Digital Distribution, according to Wikipedia, is “the practice of delivering content without the use of physical media”. This, of course, means Internet distribution via download or streaming.

We all know that digital distribution is real and that it is causing debilitating erosion in the physical media business: CDs, DVDs, Blu-Rays. One significant problem is that the digital distribution business, such as it is, is very fragmented. It used to be that a new terrestrial broadcast TV channel could turn on, and automatically, everyone with a TV could watch it. Now, there’s an app for that. In fact, there is a separate app for each “channel” that lights up. In essence, each new Internet service must create the ecosystem of devices that can view it by making an App (iOS and Android, of course) then seeing how many Blu-ray players and connected TVs can get tuned in, involving considerable expense on the part of the service provider.

Consolidation around a digital distribution platform would greatly ease these problems. But what constitutes a platform, what portions are broadly considered to be valid points of consolidation, and is there sufficient business motivation for anyone to move in the direction of consolidation? What does it mean for one or two players to consolidate if all others remain “out” of the consolidation?

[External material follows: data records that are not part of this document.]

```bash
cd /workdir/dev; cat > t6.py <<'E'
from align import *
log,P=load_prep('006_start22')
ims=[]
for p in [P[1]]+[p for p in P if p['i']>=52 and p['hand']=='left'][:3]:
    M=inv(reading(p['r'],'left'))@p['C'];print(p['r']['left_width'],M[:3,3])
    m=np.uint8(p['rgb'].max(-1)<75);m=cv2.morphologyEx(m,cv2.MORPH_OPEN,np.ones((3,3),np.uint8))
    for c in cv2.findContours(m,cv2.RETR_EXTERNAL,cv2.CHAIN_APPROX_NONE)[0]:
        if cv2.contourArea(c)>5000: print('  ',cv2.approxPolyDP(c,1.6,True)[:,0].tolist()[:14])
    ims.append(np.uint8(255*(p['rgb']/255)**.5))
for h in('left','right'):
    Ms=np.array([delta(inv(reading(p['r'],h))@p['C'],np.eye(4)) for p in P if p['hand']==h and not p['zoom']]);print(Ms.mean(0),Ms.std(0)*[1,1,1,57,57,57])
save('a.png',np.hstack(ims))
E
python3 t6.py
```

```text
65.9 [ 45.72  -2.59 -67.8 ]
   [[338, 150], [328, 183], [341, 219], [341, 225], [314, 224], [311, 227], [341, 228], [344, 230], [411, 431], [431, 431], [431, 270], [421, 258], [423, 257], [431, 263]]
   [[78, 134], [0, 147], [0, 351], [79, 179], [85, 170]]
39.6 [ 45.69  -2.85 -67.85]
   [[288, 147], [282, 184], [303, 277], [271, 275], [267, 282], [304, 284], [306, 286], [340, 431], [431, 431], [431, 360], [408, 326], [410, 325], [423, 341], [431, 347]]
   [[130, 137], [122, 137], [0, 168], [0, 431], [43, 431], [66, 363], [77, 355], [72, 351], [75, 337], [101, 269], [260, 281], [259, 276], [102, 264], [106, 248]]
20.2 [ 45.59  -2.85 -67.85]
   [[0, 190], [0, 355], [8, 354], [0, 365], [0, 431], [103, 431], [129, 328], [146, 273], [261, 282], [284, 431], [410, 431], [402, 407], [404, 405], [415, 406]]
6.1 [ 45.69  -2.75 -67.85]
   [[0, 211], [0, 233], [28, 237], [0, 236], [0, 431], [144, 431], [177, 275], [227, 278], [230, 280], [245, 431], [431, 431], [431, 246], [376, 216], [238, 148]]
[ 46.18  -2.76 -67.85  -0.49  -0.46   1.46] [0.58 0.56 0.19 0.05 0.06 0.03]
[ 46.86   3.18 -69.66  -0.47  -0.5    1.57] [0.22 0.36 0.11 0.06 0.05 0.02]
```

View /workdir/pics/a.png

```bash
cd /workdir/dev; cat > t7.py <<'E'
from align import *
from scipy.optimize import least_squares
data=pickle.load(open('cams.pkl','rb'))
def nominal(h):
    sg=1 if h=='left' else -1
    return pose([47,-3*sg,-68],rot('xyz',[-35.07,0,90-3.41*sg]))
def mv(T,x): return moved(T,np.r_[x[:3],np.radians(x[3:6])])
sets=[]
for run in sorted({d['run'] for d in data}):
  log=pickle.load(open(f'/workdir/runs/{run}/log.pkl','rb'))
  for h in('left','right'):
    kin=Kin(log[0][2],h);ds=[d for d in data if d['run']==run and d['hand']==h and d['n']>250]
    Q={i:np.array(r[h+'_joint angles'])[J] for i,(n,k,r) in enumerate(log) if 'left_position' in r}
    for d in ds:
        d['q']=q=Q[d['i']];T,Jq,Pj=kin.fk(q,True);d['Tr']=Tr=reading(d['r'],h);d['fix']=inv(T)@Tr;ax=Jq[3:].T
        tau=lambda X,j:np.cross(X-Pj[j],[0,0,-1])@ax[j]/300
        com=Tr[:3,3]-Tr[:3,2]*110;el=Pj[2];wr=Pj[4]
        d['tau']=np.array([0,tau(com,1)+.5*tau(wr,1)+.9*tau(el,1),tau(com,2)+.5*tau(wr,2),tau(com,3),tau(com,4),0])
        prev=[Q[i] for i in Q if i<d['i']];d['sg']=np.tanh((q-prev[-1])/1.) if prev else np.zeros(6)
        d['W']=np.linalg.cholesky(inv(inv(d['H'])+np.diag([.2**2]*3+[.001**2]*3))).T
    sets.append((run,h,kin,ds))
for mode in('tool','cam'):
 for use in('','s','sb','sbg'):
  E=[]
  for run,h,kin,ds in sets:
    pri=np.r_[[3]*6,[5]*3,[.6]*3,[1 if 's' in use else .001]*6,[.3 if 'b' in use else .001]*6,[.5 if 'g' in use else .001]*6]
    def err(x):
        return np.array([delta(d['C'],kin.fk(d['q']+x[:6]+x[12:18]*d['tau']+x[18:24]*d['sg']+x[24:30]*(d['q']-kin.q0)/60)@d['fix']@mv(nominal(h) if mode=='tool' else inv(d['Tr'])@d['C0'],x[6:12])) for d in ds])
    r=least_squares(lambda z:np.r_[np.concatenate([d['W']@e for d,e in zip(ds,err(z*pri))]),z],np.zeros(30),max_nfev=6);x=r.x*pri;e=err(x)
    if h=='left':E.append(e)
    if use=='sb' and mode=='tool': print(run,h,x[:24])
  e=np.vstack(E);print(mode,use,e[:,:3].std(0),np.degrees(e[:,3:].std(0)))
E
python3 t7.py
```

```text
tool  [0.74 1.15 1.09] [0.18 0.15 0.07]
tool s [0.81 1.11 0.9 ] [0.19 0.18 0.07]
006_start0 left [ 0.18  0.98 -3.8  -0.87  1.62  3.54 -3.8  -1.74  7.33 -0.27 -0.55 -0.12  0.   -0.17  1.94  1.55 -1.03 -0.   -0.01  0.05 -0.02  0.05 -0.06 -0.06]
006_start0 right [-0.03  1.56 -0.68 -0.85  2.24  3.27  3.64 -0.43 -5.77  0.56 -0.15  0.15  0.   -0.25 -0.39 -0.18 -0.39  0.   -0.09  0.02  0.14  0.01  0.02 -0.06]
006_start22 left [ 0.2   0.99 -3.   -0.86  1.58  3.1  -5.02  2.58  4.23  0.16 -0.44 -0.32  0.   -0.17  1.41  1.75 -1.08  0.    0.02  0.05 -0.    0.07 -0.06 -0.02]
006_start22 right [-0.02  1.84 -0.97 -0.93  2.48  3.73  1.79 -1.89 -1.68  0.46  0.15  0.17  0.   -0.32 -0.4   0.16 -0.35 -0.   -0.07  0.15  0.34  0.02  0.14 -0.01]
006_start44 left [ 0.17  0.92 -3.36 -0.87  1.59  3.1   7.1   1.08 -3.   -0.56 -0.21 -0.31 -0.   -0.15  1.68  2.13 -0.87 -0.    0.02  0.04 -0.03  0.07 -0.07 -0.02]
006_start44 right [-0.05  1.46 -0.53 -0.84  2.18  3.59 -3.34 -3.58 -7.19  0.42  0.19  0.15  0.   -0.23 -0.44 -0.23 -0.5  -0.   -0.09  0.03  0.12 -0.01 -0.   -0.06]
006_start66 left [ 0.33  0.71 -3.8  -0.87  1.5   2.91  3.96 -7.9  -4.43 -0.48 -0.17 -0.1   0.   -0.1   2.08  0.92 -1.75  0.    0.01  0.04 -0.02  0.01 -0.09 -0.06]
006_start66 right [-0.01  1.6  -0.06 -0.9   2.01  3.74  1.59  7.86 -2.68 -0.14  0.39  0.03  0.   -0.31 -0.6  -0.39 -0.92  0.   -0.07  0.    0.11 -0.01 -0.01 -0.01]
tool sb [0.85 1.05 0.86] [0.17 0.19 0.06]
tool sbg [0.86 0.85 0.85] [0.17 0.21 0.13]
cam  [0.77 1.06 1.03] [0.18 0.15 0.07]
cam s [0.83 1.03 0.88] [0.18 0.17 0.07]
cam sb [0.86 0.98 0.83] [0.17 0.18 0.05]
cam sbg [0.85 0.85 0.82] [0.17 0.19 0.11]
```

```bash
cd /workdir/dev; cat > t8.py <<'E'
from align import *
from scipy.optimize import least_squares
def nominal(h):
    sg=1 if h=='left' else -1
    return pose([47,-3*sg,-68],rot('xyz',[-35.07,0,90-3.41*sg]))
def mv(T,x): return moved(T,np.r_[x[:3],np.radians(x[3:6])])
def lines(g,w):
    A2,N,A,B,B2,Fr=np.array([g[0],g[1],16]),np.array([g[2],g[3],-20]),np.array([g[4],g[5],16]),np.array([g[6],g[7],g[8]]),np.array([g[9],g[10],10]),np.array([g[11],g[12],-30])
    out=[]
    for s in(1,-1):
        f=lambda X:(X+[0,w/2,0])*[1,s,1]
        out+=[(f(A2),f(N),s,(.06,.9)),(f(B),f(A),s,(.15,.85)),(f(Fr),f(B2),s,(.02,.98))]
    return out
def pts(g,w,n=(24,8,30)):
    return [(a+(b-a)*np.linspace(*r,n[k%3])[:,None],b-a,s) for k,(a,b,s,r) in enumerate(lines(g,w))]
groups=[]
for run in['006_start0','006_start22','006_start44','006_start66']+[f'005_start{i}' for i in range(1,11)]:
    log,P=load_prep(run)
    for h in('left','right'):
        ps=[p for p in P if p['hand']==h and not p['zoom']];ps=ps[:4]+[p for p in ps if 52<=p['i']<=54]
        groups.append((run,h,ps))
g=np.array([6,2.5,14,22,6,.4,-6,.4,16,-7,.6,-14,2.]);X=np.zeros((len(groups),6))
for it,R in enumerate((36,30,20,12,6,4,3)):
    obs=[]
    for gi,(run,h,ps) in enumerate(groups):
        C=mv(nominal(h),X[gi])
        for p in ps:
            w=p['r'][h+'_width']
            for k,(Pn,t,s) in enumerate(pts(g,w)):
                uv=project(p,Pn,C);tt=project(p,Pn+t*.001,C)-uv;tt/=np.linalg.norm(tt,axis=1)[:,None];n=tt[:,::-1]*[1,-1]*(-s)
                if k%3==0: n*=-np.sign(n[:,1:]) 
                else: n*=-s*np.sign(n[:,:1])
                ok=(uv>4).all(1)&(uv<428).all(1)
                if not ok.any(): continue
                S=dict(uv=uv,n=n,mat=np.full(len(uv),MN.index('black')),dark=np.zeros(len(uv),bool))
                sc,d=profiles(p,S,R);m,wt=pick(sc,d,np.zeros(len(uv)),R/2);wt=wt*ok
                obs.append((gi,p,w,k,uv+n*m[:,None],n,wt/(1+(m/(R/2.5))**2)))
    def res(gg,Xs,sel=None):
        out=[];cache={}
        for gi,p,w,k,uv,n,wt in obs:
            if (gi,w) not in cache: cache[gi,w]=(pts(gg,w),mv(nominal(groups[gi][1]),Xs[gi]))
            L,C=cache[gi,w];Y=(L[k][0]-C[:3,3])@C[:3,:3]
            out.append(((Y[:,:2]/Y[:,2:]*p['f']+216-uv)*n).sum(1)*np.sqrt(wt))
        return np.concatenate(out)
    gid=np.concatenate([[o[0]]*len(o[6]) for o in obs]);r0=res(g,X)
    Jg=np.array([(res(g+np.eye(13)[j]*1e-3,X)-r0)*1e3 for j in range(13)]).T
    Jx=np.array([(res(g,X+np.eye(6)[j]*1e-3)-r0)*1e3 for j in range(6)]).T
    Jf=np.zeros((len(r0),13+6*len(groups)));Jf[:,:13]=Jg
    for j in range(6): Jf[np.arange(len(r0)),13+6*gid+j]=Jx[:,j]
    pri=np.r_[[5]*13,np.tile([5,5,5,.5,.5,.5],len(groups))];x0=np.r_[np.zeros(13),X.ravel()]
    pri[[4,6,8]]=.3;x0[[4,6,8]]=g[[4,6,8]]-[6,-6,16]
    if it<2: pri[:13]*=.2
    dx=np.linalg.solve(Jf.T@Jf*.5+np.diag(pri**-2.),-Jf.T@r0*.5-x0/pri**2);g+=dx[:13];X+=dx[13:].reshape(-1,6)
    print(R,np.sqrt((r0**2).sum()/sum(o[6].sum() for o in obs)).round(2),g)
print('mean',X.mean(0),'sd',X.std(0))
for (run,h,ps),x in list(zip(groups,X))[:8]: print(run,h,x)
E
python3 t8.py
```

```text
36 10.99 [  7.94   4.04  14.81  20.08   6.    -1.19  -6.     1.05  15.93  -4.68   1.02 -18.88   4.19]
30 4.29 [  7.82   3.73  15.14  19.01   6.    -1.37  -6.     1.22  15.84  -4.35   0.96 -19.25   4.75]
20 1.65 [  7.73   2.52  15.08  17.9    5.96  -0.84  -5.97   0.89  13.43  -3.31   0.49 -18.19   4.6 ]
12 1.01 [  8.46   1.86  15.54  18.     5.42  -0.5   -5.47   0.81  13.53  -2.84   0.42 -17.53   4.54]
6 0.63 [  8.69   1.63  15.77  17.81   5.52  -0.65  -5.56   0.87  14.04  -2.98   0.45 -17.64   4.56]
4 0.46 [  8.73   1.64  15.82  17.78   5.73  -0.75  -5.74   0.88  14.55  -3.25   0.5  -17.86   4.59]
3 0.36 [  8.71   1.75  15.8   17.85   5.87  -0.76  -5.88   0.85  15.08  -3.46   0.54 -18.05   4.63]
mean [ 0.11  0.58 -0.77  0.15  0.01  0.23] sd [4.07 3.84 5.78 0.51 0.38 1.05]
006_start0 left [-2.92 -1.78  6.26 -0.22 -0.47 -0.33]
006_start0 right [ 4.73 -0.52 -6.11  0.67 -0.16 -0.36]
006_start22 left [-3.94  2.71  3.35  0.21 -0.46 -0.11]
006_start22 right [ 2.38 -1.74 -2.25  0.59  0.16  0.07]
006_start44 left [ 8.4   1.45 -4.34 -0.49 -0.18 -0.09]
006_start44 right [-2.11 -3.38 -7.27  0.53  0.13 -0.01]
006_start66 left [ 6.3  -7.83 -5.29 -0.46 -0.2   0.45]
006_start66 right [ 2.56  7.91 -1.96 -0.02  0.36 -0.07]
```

DECE/UV has done the best job of consolidation of any one industry effort so far. They have created a digital distribution file format that is “common” across a number of DRMs. A movie, published in this container, can be played on any device that has a compatible implementation of one of the 5 approved DRMs, provided a license has been obtained for that DRM and for that file. It is possible to obtain the license separate from the download, but doing so requires Internet connectivity, potentially well after and geographically far removed from the location to which the file was originally downloaded. Given that, there remain some usability issues. Here is my list of issues that remain fairly open:

1. Granted that digital distribution requires Internet connectivity to perform the stream or the download. But while persistent connectivity is becoming more and more ubiquitous, can it be assumed in all cases, as for when you are out of range, or on a 3G/4G service with a data cap and bandwidth limits? Answer: In these cases, streaming won’t work well or maybe not at all, and previously downloaded content may not play unless a still-valid license was previously obtained and is still available.

2. Consumers have learned that they can take a DVD and “stick it” in a widely available DVD player and watch the movie. However, if I have a movie which is captured in a file, how do I “stick it in a player”? The reality is that there is no broadly available player for such content, and for players that do exist, there is a dizzying array of means by which the movie is moved to the player, some of which may involve transforming the movie into a different format. It may be streamed over a DLNA network, played from a USB “thumbdrive” or SD card flash memory or some other means. In contrast to the familiar experience of playing a DVD, each method of playing from a file is different.

3. Consumers are accustomed to literally picking up a DVD from a store, or receiving it in the mail. However, purchasing a file is not something the consumer is familiar with. Add to that the fact that each online retailer differs substantially from others in terms of user experience, and even in terms of business model, e.g., can be played on X number of devices, or Y number of devices, etc. Rental periods also vary widely, and subscription is still a new concept.

Despite each of these, and other, basic, usability and consumer adoption issues, digital distribution is real and is causing debilitating erosion in the physical media business anyway. But clearly, there is a lot more work to do.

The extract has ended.